Ingress Controller In Kubernetes

Kubernetes services are an essential component of any Kubernetes deployment. They allow you to expose your application to other parts of your cluster and the outside world by providing a stable IP and DNS name. With Kubernetes services, you can easily scale your application, perform load balancing, and even define routing based on a set of rules.

This blog focuses on Ingress, a Kubernetes tool for managing access to a cluster’s services.

What is Kubernetes Ingress?

The literal meaning: Ingress refers to the act of entering.
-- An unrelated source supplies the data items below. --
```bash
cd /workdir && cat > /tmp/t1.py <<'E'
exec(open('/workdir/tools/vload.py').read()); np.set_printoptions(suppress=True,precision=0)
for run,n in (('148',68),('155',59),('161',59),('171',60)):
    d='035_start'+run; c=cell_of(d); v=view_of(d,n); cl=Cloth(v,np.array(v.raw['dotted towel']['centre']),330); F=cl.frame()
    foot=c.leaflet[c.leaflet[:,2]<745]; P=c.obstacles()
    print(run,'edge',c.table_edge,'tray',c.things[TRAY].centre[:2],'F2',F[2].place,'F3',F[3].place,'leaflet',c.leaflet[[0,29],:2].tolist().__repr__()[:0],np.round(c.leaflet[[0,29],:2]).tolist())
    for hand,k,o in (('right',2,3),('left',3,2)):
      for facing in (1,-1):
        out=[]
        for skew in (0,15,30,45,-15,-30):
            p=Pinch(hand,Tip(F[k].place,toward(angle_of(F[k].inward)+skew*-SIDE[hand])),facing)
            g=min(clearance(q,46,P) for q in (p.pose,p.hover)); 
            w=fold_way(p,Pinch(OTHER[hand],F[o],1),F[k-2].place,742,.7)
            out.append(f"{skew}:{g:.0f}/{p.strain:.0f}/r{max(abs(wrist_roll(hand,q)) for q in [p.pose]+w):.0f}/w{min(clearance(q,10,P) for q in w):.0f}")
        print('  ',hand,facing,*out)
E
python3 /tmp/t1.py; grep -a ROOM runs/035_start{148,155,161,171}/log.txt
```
It is the same in the Kubernetes world as well. Ingress means the traffic that enters the cluster and egress is the traffic that exits the cluster.

Kubernetes ingress & egress

Ingress is a native Kubernetes resource like pods, deployments, etc. Using ingress, you can maintain the DNS routing configurations. The ingress controller does the actual routing by reading the routing rules from ingress objects stored in etcd.

Let’s understand ingress with a high-level example.

Without Kubernetes ingress, to expose an application to the outside world, you will add a service Type Loadbalancer to the deployments. Here is how it looks. (I have shown the nodePort just to show the traffic flow)

Exposing Application without native Kubernetes ingress object.

In the same implementation, with ingress, there is a reverse proxy layer (Ingress controller implementation) between the load balancer and the kubernetes service endpoint.

Here is a very high-level view of ingress implementation. In later sections, we will see a detailed architecture covering all the key concepts.

Kubernetes ingress traffic flow

Before Kubernetes Ingress

Before Kubernetes Ingress existed, people had to set up their own ways to send traffic from the outside world into their Kubernetes cluster.

One common way was to deploy Nginx or HAProxy inside Kubernetes and expose it using a LoadBalancer service.
This LoadBalancer received all the external traffic and sent it to the correct internal service.

To control how the traffic was routed, people used a ConfigMap.
The ConfigMap contained the routing rules (for example, which domain should go to which service).
Whenever someone added a new domain or changed a route, they had to update the ConfigMap and then reload or redeploy the Nginx/HAProxy pods so the new rules took effect.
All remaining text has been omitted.